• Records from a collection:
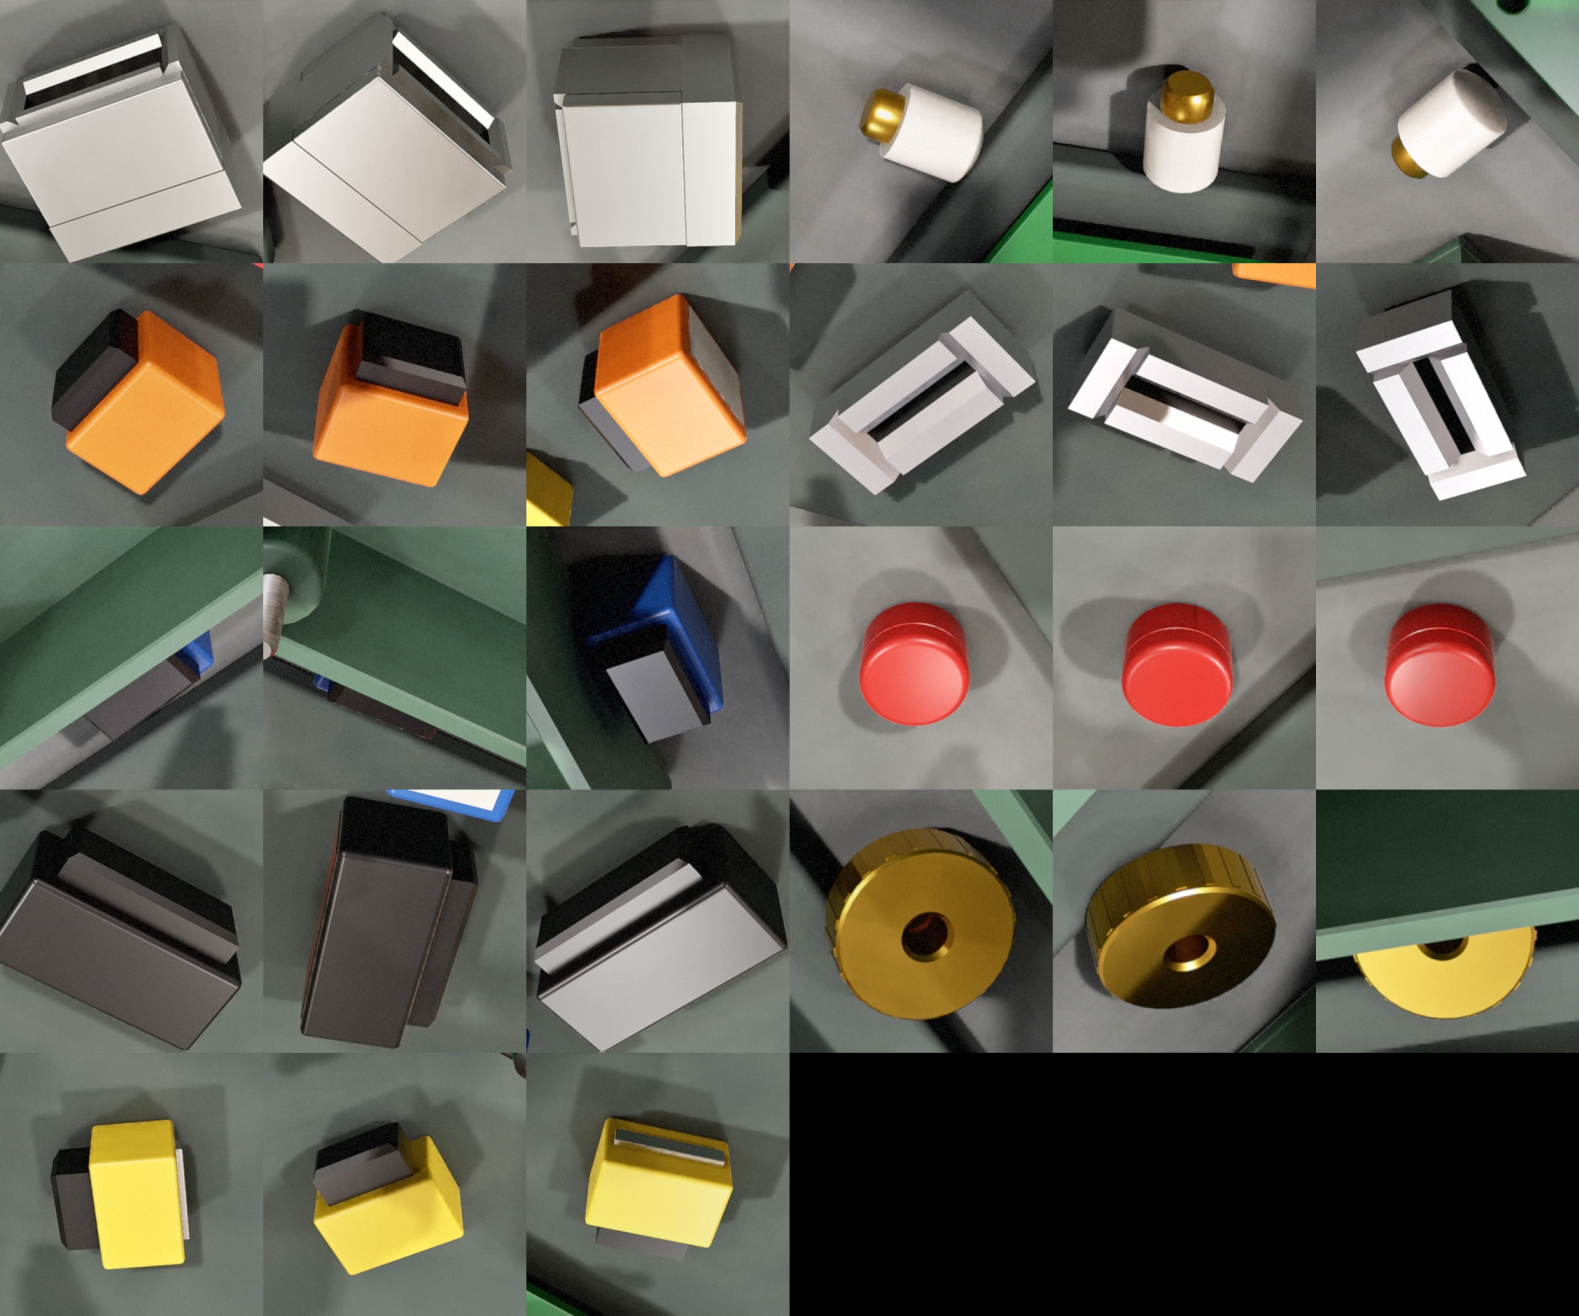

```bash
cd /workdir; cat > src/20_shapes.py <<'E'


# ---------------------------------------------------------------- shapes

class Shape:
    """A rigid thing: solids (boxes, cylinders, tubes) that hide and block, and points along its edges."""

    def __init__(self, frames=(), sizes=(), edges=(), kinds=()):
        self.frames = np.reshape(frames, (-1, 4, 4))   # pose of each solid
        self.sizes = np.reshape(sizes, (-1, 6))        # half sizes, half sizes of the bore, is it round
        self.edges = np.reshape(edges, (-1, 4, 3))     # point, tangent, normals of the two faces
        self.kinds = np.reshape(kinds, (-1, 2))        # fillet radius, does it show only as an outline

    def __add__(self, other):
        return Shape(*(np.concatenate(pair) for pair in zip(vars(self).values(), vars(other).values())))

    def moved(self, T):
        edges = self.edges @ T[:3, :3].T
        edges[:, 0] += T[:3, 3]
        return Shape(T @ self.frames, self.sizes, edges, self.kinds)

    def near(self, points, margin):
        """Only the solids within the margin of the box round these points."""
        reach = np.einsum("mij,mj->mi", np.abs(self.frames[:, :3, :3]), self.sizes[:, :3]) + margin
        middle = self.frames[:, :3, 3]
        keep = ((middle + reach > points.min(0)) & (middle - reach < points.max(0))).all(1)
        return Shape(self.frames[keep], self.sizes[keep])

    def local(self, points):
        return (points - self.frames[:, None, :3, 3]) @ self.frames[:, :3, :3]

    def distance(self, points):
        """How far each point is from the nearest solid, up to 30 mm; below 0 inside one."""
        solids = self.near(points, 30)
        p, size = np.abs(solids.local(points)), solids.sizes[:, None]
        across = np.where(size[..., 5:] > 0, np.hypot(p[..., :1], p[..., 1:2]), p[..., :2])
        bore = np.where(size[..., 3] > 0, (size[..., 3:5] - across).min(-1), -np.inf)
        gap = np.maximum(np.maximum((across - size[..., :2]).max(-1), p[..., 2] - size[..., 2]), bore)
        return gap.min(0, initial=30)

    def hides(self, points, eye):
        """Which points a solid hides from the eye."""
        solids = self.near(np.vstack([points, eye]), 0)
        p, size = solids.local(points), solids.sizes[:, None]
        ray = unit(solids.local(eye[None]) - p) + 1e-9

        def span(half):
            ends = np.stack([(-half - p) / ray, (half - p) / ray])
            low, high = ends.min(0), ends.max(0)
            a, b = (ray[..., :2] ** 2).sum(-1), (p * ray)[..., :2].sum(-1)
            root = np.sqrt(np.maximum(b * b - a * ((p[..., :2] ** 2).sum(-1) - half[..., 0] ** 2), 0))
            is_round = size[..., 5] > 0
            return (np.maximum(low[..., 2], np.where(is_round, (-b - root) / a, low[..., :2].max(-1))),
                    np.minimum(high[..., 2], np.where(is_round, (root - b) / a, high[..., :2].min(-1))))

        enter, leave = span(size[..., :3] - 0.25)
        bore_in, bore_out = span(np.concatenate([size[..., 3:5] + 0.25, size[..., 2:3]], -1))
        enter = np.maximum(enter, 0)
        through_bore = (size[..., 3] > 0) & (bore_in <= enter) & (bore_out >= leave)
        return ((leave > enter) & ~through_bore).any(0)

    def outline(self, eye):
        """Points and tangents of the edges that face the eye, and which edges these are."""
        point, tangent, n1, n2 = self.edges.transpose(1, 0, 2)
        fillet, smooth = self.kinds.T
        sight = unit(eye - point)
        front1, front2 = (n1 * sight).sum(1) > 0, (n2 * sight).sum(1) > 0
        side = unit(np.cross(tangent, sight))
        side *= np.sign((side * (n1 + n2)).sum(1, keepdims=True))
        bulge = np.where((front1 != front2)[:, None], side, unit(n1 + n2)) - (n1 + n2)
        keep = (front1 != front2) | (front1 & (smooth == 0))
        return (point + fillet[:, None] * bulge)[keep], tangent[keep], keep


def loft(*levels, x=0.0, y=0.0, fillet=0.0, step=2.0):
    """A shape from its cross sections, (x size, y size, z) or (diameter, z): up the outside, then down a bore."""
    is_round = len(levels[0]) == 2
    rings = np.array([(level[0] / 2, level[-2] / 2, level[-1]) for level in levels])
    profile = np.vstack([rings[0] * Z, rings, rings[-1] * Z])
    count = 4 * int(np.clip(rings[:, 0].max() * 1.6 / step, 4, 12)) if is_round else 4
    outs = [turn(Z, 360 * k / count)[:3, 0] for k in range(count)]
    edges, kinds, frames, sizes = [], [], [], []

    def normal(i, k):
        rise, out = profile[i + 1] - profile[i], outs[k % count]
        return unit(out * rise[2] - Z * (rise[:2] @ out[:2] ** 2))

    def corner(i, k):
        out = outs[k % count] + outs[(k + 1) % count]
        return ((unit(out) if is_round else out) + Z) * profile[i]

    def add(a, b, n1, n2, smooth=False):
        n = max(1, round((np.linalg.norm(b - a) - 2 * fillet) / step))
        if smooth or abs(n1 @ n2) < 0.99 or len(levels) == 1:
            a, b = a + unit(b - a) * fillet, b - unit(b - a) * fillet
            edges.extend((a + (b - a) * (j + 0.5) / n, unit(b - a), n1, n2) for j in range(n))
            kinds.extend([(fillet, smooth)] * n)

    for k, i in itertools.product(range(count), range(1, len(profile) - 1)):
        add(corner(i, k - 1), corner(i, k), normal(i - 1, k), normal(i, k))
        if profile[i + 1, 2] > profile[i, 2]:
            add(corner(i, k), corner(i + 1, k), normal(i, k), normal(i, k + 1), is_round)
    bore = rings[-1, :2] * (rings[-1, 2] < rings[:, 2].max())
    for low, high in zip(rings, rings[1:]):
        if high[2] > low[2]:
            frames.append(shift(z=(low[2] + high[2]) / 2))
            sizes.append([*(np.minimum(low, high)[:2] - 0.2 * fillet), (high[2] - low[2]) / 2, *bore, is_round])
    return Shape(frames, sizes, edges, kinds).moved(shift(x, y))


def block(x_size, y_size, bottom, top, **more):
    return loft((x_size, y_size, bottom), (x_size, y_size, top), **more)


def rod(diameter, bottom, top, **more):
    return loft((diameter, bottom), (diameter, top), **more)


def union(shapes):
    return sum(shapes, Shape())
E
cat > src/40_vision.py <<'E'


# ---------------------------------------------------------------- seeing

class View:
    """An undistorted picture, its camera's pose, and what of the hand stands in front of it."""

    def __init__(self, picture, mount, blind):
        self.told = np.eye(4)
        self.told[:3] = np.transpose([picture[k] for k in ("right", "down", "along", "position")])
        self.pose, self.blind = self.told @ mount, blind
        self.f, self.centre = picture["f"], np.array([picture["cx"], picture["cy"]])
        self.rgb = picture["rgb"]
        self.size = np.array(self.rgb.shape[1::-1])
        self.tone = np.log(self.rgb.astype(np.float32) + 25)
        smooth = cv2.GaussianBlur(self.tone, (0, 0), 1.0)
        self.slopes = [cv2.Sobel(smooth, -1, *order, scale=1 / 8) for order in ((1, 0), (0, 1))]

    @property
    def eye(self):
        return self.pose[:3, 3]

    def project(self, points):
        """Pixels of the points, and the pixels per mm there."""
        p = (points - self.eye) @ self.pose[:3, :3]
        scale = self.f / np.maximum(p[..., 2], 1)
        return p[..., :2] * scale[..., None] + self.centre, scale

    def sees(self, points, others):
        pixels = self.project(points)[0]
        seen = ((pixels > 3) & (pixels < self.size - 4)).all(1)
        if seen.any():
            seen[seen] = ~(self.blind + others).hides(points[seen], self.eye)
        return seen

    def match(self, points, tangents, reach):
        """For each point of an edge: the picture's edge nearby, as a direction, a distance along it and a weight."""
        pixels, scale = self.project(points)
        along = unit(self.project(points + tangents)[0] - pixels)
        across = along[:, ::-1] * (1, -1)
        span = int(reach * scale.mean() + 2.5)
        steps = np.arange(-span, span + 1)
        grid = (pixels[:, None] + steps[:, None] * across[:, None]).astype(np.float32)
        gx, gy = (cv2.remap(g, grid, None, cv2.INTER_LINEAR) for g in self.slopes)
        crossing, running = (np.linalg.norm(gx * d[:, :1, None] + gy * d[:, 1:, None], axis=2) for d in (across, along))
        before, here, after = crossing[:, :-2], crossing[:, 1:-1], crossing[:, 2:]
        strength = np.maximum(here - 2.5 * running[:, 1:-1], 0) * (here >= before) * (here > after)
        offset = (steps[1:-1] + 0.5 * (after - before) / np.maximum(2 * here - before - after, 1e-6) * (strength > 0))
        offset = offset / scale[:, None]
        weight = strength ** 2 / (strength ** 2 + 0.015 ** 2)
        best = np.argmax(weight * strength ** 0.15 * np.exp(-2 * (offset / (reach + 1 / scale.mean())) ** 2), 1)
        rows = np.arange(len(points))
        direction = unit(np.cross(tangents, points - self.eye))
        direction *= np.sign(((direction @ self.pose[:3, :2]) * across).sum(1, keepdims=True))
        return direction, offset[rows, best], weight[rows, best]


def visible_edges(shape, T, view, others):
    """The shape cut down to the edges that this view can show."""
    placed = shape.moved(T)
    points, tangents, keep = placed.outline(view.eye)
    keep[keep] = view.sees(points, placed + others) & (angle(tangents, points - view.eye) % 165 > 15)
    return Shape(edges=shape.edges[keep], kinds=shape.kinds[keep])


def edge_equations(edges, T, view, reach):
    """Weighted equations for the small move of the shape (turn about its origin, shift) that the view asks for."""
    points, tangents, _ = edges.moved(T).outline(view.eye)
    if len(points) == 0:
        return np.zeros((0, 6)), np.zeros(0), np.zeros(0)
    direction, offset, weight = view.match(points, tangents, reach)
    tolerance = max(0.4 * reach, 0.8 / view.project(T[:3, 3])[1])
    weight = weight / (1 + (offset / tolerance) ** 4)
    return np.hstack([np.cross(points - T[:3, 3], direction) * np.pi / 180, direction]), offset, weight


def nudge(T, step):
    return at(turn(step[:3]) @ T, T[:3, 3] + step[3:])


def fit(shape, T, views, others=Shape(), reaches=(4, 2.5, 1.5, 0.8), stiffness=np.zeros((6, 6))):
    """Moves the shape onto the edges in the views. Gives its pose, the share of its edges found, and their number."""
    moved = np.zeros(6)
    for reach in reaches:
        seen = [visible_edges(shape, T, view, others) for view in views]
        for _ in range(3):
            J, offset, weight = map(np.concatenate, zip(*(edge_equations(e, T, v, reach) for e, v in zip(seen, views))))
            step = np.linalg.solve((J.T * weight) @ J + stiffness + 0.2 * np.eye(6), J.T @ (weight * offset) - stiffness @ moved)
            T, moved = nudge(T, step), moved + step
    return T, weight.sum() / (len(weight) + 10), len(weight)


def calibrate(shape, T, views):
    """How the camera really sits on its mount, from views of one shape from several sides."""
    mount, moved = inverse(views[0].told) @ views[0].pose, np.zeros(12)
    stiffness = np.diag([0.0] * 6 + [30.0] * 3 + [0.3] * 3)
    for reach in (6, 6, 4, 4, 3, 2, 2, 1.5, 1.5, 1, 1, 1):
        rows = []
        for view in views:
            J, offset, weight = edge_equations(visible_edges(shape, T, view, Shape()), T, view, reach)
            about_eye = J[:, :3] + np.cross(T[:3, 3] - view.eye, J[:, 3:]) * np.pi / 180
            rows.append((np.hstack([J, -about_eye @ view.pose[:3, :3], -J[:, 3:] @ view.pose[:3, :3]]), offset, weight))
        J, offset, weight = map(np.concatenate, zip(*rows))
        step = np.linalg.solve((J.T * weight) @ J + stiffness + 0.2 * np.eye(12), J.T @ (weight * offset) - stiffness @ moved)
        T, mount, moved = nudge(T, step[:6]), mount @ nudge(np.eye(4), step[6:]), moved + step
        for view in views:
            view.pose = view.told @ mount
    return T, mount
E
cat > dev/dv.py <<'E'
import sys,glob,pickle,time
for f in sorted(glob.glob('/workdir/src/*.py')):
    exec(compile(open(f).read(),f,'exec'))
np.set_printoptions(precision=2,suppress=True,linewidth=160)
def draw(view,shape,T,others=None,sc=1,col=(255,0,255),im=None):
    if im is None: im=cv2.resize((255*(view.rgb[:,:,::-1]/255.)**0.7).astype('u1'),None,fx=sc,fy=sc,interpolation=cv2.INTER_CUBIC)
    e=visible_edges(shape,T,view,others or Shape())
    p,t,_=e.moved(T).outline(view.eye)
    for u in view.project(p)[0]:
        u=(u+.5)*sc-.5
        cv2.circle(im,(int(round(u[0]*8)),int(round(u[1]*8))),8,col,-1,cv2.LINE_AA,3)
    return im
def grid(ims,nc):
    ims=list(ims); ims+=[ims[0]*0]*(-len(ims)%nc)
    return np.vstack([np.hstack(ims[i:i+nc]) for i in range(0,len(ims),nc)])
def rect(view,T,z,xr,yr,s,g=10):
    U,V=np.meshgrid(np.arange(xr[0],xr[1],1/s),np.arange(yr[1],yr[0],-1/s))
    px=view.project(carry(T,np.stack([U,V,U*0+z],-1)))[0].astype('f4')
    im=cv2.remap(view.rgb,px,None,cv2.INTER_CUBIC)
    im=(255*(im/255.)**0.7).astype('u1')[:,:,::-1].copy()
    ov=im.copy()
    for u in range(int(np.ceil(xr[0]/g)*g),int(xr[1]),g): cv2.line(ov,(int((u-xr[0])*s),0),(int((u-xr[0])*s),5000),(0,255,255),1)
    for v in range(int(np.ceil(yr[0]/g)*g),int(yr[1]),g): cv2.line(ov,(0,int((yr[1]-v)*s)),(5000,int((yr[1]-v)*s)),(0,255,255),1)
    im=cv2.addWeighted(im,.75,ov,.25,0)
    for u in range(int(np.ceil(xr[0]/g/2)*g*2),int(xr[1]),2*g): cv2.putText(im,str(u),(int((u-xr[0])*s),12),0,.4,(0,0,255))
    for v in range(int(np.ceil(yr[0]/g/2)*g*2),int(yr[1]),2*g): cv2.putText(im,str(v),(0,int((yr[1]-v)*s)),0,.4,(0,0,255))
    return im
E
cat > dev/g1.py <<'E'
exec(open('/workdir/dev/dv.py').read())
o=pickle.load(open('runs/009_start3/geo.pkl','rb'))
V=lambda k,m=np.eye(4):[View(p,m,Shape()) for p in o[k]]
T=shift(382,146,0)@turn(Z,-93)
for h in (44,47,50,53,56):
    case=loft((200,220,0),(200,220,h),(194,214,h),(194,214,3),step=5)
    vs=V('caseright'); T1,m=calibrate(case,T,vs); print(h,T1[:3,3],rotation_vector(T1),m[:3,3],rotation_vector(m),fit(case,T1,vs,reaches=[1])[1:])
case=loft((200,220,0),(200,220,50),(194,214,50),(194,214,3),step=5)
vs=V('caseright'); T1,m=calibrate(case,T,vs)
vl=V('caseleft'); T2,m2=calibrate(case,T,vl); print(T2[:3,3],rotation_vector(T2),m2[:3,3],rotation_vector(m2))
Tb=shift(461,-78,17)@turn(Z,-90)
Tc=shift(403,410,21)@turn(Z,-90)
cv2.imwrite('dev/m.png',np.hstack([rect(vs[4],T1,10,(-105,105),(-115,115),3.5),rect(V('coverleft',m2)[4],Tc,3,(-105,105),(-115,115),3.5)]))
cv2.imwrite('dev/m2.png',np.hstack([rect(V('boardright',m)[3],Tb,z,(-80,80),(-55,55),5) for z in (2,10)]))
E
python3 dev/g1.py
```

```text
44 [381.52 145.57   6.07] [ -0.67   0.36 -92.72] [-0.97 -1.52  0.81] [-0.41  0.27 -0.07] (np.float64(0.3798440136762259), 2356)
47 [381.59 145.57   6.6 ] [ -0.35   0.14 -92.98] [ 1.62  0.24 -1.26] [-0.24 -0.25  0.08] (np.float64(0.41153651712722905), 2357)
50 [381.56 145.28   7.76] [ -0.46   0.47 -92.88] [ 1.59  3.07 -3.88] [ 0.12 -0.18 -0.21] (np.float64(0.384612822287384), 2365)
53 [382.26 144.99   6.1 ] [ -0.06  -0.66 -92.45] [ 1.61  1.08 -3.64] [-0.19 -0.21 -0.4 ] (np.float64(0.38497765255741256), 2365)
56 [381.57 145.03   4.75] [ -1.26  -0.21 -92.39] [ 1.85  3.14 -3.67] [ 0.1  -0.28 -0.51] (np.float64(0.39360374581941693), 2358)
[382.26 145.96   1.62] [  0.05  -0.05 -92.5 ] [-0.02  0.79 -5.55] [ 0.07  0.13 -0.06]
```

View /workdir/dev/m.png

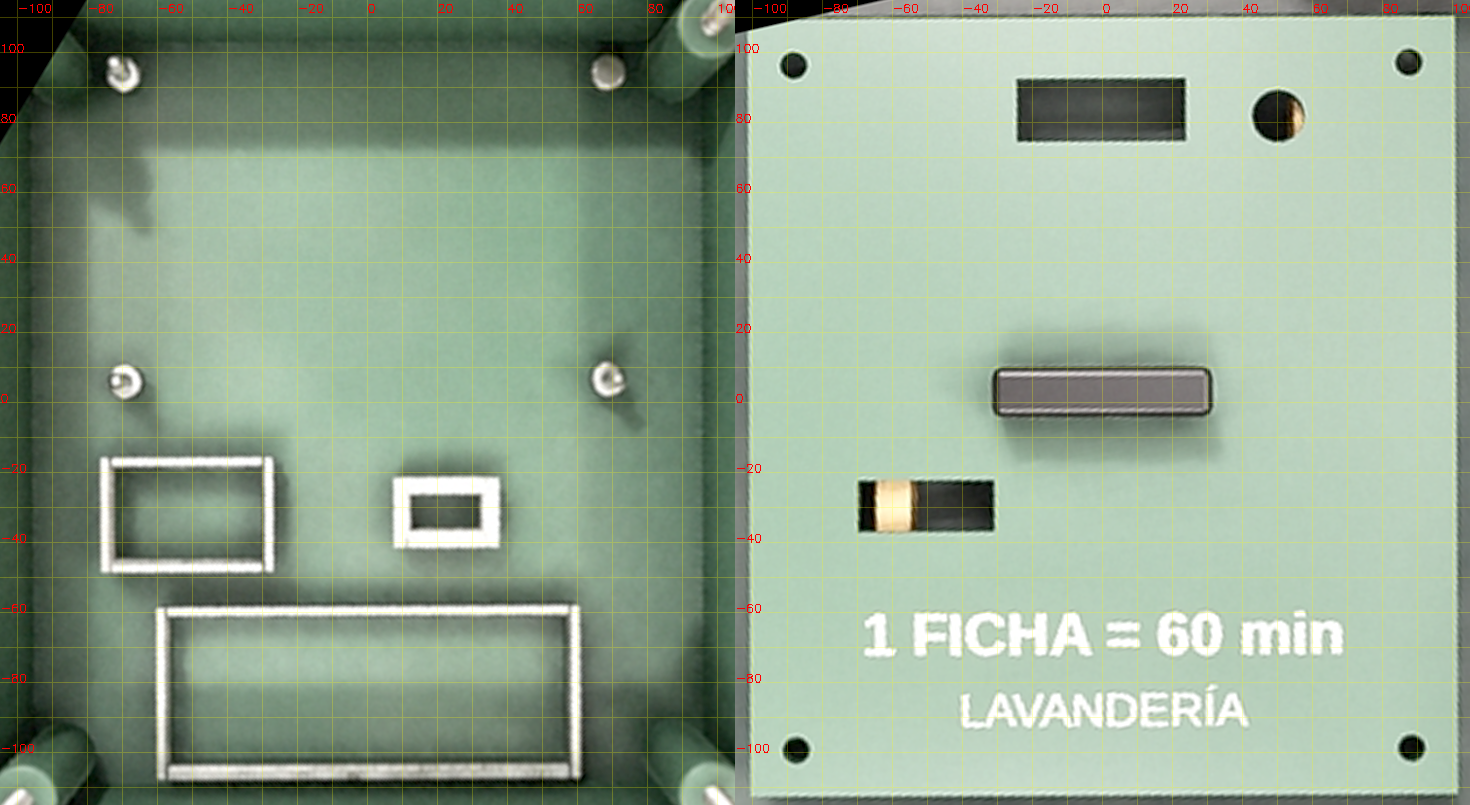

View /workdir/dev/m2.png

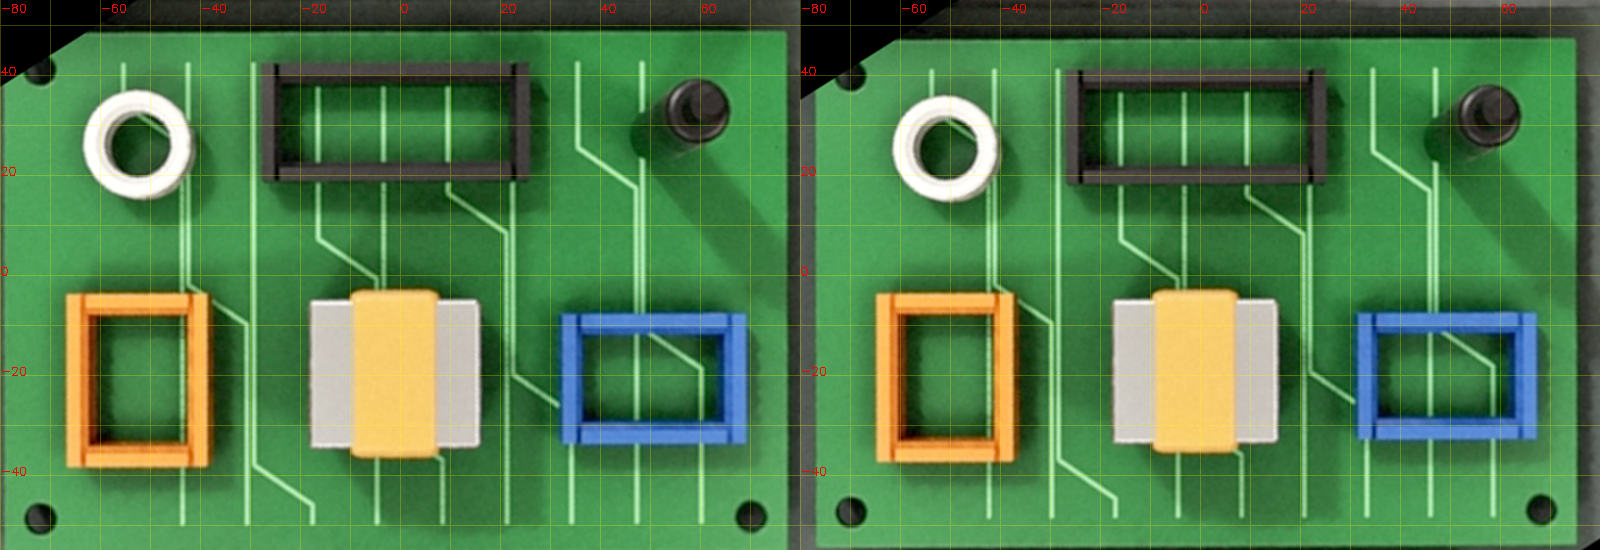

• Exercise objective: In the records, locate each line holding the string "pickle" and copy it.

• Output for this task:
import sys,glob,pickle,time
o=pickle.load(open('runs/009_start3/geo.pkl','rb'))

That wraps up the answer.